Congrats on the launch! Will definitely be following this project closely. I've always thought there should be a way to more efficiently provide prompt for LLMs, especially when the latest models consume a lot of them for complex work. Hopefully this will eventually result in less usage rate and higher limits.
Would like to see benchmarks across different model providers and prompt types. If the compression holds under real production loads, this could become default infra in most LLM stacks.
Impressed by the edge-native architecture with 100+ PoPs and the token compression approach.
I noticed Edgee is built with Claude Code. For developers using AI coding agents (Claude Code, Cursor, etc.) that make heavy API calls during development, does Edgee support integration at the agent workflow level? Specifically, can we route AI agent requests through Edgee to compress tool call contexts and reduce token consumption during iterative coding sessions?
Thanks for sharing! Exciting to hear about the Claude Code-specific token compressor. Looking forward to seeing the gains in iterative coding sessions.

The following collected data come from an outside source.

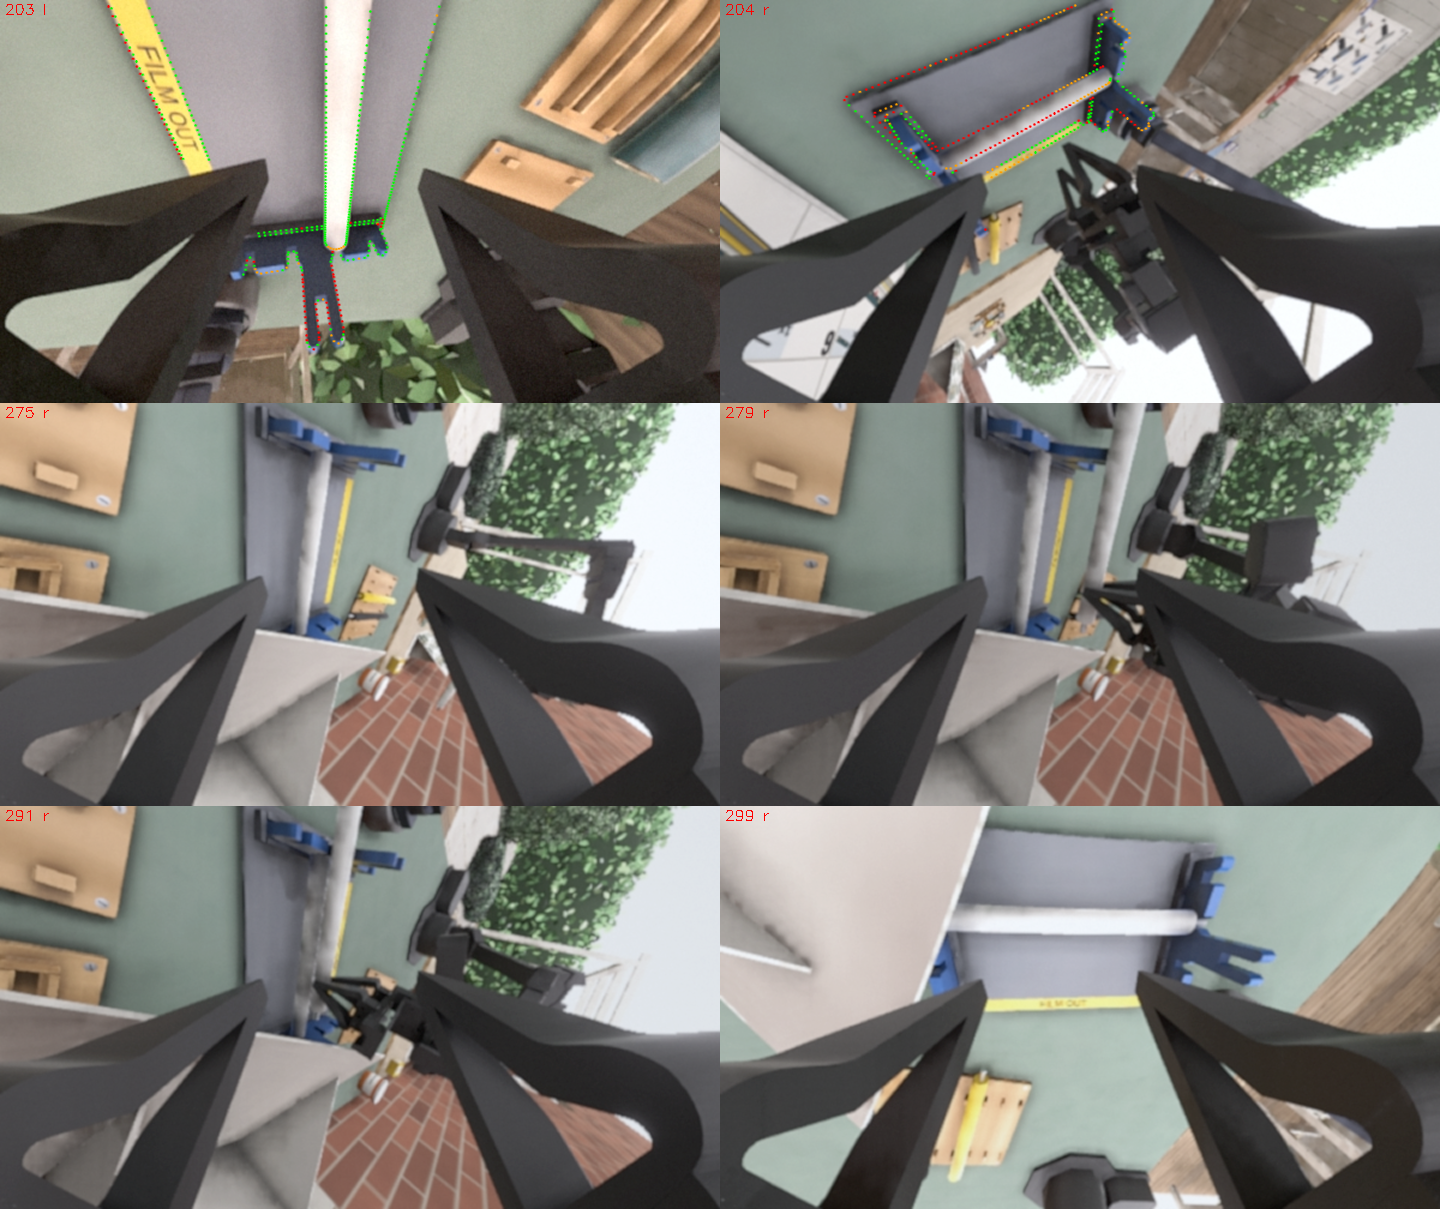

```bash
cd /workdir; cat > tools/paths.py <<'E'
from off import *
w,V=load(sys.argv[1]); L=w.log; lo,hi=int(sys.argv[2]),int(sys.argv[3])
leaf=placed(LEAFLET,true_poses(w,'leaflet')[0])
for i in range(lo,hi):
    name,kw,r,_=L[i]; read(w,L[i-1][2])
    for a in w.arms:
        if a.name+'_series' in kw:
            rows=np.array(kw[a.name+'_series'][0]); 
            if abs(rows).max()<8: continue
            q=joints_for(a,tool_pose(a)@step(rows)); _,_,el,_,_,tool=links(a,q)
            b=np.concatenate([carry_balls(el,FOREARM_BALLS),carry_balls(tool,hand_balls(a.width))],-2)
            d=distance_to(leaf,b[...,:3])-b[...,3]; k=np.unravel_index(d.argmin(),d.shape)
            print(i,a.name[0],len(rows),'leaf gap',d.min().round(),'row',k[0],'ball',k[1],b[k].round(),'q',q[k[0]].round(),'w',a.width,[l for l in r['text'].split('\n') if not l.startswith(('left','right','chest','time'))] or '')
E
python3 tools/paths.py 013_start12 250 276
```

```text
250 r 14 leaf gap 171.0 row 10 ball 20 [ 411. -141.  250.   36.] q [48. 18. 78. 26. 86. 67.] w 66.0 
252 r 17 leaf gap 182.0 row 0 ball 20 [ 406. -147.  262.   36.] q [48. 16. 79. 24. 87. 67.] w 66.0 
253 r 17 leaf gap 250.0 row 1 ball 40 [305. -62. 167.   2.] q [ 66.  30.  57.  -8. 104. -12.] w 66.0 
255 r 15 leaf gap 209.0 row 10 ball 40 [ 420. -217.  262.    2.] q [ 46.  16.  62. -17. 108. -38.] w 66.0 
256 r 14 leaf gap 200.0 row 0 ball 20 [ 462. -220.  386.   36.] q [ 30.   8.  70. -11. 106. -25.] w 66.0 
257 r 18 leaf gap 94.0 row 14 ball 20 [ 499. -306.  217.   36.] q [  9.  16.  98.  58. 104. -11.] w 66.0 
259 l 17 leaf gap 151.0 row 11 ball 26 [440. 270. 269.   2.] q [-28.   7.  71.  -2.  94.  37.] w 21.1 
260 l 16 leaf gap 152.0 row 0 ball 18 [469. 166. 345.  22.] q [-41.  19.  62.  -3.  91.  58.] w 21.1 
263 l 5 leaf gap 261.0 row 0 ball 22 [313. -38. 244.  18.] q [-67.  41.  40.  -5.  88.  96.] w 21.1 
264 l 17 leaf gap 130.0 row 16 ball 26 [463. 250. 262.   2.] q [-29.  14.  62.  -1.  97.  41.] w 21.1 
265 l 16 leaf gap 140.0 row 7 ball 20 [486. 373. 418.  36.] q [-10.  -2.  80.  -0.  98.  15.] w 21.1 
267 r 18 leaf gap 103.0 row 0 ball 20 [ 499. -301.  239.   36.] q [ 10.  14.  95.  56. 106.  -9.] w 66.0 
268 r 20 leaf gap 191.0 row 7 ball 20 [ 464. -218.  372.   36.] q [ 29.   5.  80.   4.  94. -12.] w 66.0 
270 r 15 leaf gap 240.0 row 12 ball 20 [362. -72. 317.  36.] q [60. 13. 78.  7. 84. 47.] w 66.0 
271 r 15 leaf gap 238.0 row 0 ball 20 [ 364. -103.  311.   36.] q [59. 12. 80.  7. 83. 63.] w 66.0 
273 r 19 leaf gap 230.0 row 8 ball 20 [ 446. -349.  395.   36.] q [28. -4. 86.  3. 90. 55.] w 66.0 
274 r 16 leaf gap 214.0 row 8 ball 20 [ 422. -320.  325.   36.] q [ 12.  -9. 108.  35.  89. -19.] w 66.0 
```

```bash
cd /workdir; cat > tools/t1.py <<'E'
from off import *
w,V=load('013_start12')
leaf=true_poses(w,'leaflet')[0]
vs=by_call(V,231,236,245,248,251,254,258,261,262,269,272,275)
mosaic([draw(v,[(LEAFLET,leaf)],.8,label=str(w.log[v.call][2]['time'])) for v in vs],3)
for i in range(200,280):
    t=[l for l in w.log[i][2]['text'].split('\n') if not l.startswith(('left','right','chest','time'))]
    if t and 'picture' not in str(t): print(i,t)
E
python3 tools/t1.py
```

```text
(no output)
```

The idea is very interesting. But how does it work?
For example, I have a travel AI — essentially a wrapper around ChatGPT and Gemini. Some of the prompts are huge. How would you reduce the number of tokens? Would you compress my prompts? But that could affect quality.
Could you suggest where something can be replaced with free or cheaper tools? But then you would need to know our product no worse than we do… How do you do that?
TimeZoneNinja
This looks amazing, @gilles_raymond ! Reducing token costs by 50% is a game changer for anyone building agents for big audience 🤯 Question: How does the compression impact the latency for real-time applications? Congrats on the launch!
@sgiraudie as our architecture is at the edge, there is no sensitive effect on latency.